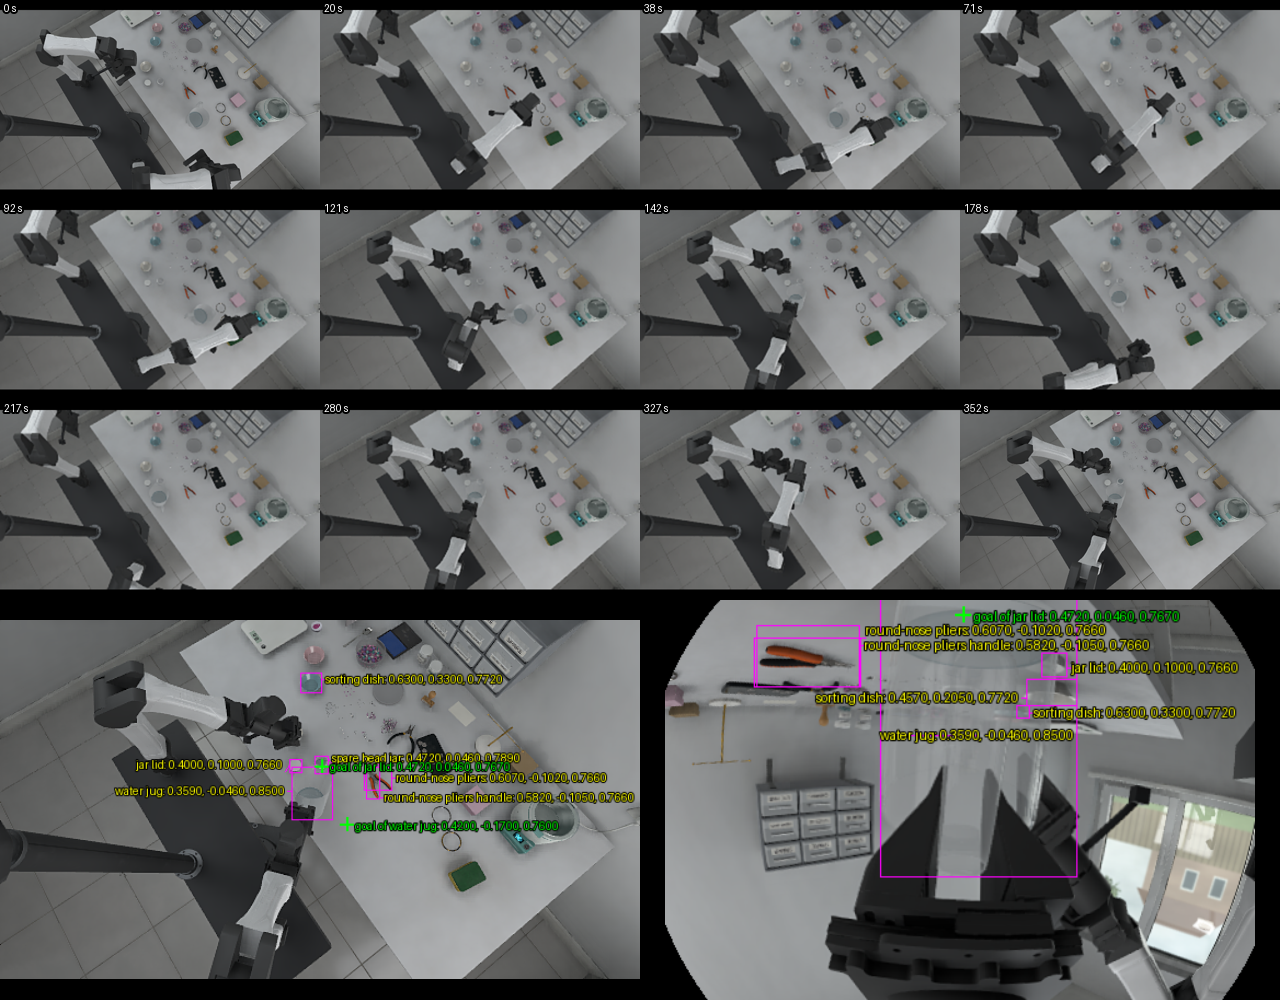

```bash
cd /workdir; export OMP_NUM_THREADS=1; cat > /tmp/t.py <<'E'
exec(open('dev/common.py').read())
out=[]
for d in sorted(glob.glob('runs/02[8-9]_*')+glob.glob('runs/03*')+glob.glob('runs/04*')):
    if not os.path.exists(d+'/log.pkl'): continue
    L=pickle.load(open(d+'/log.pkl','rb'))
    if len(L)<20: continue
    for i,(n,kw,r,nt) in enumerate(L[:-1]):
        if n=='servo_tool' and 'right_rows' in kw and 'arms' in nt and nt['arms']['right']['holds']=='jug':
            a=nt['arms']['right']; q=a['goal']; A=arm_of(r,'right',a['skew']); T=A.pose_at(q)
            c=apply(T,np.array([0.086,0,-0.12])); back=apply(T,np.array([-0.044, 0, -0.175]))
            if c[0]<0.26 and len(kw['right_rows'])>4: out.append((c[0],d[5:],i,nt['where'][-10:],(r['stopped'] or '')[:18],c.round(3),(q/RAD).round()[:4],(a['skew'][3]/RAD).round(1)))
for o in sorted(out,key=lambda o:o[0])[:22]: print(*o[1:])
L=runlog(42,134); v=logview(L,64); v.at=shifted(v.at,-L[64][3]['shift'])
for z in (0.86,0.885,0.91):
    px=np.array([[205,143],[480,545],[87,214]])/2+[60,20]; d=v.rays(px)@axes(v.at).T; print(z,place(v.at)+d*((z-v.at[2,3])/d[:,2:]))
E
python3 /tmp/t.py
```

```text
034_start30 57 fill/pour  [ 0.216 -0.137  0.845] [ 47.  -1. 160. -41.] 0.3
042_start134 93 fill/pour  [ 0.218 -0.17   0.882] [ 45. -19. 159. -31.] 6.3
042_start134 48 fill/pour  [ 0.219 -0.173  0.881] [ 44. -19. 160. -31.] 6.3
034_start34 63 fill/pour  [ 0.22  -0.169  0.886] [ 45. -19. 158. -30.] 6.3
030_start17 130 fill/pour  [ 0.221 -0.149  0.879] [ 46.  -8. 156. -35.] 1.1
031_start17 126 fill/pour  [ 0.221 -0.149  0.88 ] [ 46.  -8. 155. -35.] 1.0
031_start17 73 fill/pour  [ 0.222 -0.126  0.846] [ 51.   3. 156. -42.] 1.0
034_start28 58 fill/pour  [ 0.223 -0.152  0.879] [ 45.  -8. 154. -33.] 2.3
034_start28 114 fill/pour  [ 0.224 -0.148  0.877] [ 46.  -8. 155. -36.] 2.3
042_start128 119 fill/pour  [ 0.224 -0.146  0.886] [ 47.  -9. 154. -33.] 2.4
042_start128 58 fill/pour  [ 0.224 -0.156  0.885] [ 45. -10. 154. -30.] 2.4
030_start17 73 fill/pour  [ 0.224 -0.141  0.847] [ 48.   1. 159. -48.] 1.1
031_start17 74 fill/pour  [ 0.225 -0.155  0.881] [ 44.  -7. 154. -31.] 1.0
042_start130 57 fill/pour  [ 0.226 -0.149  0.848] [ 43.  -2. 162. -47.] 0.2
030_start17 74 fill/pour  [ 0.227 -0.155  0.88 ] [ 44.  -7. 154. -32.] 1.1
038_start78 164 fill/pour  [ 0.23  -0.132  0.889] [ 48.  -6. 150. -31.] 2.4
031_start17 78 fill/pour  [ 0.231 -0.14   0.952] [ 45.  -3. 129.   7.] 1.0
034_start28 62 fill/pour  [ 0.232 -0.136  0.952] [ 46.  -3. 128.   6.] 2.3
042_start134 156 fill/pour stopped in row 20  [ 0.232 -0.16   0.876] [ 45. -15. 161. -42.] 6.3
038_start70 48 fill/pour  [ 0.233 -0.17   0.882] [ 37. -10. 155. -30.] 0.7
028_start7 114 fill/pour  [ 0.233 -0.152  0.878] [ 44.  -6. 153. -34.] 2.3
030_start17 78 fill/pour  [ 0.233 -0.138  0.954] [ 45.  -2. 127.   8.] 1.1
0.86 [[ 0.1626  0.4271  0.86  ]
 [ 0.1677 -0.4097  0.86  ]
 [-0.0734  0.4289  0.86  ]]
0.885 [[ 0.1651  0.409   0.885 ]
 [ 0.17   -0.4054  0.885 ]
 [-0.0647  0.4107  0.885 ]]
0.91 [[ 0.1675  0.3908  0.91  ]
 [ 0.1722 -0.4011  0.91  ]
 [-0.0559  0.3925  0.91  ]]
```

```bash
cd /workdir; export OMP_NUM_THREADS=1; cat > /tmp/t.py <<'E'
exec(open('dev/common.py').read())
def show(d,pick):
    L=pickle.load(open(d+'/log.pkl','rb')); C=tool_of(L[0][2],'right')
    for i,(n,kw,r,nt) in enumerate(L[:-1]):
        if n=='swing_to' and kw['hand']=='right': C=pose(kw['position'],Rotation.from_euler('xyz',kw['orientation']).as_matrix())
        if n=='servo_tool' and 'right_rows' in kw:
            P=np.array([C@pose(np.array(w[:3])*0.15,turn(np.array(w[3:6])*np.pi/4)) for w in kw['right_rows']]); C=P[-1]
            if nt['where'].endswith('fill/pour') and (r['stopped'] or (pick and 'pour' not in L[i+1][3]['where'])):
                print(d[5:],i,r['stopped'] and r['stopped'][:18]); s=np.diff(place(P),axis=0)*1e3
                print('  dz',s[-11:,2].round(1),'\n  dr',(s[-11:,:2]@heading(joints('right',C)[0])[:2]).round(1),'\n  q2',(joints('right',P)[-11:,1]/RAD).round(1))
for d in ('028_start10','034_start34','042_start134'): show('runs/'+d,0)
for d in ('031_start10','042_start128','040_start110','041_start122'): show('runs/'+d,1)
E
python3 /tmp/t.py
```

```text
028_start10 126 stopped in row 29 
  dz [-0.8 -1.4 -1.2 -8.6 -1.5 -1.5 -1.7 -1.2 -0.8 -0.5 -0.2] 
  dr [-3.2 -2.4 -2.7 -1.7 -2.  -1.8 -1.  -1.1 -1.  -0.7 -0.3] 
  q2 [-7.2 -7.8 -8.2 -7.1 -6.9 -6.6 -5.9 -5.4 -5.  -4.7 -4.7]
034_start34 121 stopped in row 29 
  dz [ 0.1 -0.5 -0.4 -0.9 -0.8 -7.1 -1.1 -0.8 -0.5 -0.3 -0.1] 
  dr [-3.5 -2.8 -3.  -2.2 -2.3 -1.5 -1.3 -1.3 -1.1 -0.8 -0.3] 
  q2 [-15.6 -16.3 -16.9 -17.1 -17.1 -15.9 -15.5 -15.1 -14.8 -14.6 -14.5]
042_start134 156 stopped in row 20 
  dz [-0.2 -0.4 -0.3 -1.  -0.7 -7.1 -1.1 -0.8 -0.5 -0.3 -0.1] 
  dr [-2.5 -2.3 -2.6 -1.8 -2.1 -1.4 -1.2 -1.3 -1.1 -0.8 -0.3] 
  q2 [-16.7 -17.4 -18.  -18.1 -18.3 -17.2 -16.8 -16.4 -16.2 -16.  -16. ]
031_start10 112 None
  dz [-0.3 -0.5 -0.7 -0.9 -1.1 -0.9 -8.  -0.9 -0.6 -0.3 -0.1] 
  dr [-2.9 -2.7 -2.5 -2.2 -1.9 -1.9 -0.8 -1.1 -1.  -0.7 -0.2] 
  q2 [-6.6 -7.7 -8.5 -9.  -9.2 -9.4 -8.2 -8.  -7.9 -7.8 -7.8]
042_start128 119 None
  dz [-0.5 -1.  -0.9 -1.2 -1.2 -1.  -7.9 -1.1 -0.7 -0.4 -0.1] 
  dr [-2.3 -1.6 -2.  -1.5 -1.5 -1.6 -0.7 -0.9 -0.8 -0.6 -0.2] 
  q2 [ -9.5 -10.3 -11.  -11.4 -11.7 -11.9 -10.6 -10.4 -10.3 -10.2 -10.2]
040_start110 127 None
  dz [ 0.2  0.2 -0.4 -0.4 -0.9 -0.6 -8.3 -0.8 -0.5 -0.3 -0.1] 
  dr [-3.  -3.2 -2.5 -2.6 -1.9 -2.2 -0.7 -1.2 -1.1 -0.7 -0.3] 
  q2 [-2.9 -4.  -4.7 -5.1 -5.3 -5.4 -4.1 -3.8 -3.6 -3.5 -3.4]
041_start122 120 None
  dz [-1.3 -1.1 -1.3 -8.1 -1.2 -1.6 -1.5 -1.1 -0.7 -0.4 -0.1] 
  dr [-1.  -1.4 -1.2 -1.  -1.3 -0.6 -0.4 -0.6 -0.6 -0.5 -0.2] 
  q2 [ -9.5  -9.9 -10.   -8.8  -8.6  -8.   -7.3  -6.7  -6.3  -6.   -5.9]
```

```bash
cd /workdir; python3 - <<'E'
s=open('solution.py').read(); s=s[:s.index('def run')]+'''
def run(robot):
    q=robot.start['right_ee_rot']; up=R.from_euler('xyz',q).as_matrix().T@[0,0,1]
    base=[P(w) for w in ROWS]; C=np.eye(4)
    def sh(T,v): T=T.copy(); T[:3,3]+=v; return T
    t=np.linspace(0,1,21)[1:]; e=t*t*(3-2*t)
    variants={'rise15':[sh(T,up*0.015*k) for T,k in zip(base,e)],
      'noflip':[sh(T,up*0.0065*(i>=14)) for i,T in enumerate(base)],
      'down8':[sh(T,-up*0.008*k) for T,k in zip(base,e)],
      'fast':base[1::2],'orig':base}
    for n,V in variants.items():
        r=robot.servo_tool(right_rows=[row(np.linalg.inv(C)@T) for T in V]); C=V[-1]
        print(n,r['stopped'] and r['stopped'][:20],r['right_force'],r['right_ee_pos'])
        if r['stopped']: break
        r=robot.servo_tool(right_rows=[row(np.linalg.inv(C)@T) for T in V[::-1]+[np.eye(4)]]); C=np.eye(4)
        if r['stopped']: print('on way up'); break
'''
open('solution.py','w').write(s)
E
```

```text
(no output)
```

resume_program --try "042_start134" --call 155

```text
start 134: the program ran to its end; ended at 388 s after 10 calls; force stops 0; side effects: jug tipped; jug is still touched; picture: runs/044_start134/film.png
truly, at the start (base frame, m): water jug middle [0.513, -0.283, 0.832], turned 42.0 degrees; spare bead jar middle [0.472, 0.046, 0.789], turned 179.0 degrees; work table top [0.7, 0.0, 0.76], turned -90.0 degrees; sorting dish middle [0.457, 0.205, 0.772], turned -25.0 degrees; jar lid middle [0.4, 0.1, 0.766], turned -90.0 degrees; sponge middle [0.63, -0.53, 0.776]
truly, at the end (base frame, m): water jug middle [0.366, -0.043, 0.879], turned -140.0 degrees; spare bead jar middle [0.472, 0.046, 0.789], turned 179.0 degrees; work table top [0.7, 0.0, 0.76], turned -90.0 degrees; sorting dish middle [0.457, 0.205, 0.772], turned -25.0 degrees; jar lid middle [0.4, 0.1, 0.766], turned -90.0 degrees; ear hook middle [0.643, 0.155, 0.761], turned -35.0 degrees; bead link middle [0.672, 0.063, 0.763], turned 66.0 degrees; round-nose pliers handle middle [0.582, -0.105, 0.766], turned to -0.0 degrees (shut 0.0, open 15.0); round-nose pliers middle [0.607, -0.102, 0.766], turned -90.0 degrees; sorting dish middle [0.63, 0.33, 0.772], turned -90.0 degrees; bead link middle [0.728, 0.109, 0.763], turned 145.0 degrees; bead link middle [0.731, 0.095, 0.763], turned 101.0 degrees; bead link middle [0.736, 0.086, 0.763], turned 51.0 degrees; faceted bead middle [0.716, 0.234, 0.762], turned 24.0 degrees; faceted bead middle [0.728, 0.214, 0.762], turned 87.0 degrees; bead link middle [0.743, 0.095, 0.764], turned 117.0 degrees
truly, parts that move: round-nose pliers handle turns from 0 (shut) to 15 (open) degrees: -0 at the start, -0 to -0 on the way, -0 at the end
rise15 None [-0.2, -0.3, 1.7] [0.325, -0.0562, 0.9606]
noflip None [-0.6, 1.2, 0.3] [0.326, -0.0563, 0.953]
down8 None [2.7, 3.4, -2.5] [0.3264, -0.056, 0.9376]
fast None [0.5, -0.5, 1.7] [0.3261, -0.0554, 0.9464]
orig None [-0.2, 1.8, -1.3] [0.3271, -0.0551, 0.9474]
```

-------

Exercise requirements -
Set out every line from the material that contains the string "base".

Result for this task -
    base=[P(w) for w in ROWS]; C=np.eye(4)
    variants={'rise15':[sh(T,up*0.015*k) for T,k in zip(base,e)],
      'noflip':[sh(T,up*0.0065*(i>=14)) for i,T in enumerate(base)],
      'down8':[sh(T,-up*0.008*k) for T,k in zip(base,e)],
      'fast':base[1::2],'orig':base}
truly, at the start (base frame, m): water jug middle [0.513, -0.283, 0.832], turned 42.0 degrees; spare bead jar middle [0.472, 0.046, 0.789], turned 179.0 degrees; work table top [0.7, 0.0, 0.76], turned -90.0 degrees; sorting dish middle [0.457, 0.205, 0.772], turned -25.0 degrees; jar lid middle [0.4, 0.1, 0.766], turned -90.0 degrees; sponge middle [0.63, -0.53, 0.776]
truly, at the end (base frame, m): water jug middle [0.366, -0.043, 0.879], turned -140.0 degrees; spare bead jar middle [0.472, 0.046, 0.789], turned 179.0 degrees; work table top [0.7, 0.0, 0.76], turned -90.0 degrees; sorting dish middle [0.457, 0.205, 0.772], turned -25.0 degrees; jar lid middle [0.4, 0.1, 0.766], turned -90.0 degrees; ear hook middle [0.643, 0.155, 0.761], turned -35.0 degrees; bead link middle [0.672, 0.063, 0.763], turned 66.0 degrees; round-nose pliers handle middle [0.582, -0.105, 0.766], turned to -0.0 degrees (shut 0.0, open 15.0); round-nose pliers middle [0.607, -0.102, 0.766], turned -90.0 degrees; sorting dish middle [0.63, 0.33, 0.772], turned -90.0 degrees; bead link middle [0.728, 0.109, 0.763], turned 145.0 degrees; bead link middle [0.731, 0.095, 0.763], turned 101.0 degrees; bead link middle [0.736, 0.086, 0.763], turned 51.0 degrees; faceted bead middle [0.716, 0.234, 0.762], turned 24.0 degrees; faceted bead middle [0.728, 0.214, 0.762], turned 87.0 degrees; bead link middle [0.743, 0.095, 0.764], turned 117.0 degrees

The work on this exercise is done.